Deixemos as frescuras num baú fundo, ó pauliceia não-desvairada, técnica, feiticeira, metida a engenharias sistêmicas, imagística, óptica. Eu quero a paulicéia minha neblina! Um grito de dor mais doído, um grito de coisa mais chorada, mais cantada, ritmada em sons de um Ipiranga me festa esbanjando tintas, lambuzando as faces reprimidas das paredes em cinza dos edifícios em bando – todas essas gorduras de um virado à paulista bem cozido. “Minha alma corcunda como a avenida São João” se despede de você e espera em retorno um dia quem sabe ora pois pois (sic) para falar o seguinte milhor (sic): a mistura do prosaísmo e das fantasmagorias que caracterizam o poema em prosa já deveria estar morta. E fazer do poema em prosa um vulgar “gênero do discurso” é se deslocar para o jogo das perdas e danos, uma vez que a realidade do universo audiovisual nascente suplanta pura e simplesmente os valores do logos e do fotocentrismo das poéticas herdeiras do romantismo. Infelizmente é isso, minha paulicéia não-desvairada! Me esforçando pra pensar milhor (sic) – restaurar as capacidades icônicas da linguagem sob a pressão das indústrias visuais, eis a tarefa do agora momento. Mas sem capitulação e respeito às tradições culturais de nosso povo e ao Brasil dos macunaímas que se abrasileiram e por modo de conseqüência se universalizam. Amém, Pajeú-pai.

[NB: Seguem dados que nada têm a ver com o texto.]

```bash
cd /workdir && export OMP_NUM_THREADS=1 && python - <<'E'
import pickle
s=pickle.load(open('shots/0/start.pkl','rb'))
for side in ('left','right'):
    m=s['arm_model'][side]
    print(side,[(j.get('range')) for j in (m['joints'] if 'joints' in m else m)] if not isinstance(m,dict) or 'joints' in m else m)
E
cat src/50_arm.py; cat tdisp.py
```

Isto teria dito Mário de Andrade, mas o que teríamos hoje a declarar? No que nos diz respeito, a poesia no Brasil está necessitando sair pro terreiro e se exorcizar em um novo mea-culpa à moda de Mário. É necessário ir atrás da Semana de Arte Moderna de 1922 e rever aquilo que ela apresentou como força renovadora. Não acredito, evidentemente, em resgate na história. O que morreu, morreu. Mas coloco fé enternecida nalguma brasinha escondida no interior de nossa memória para incendiar o paiol de nossa indolência. O findar de século é oportuno e clama por uma revisão de rumo não apenas na poesia, mas em todos os setores da arte. É preciso, naquilo que nos toca, fechar a cantina das letras e reacender certas chamas que se apagam. Desde o século passado, quando o poema em prosa surgiu, a liberdade de criação e expressão se tornou no lema absoluto do artesanato dos poetas. Porque o artesanato da criação se tornou moeda livre, a poesia se democratizou, tornou-se artigo de feira, perdeu a aura. Resultado inesperado, a poesia nos cansou, espantou os leitores, porque eles próprios se transformaram em poetas para si mesmos.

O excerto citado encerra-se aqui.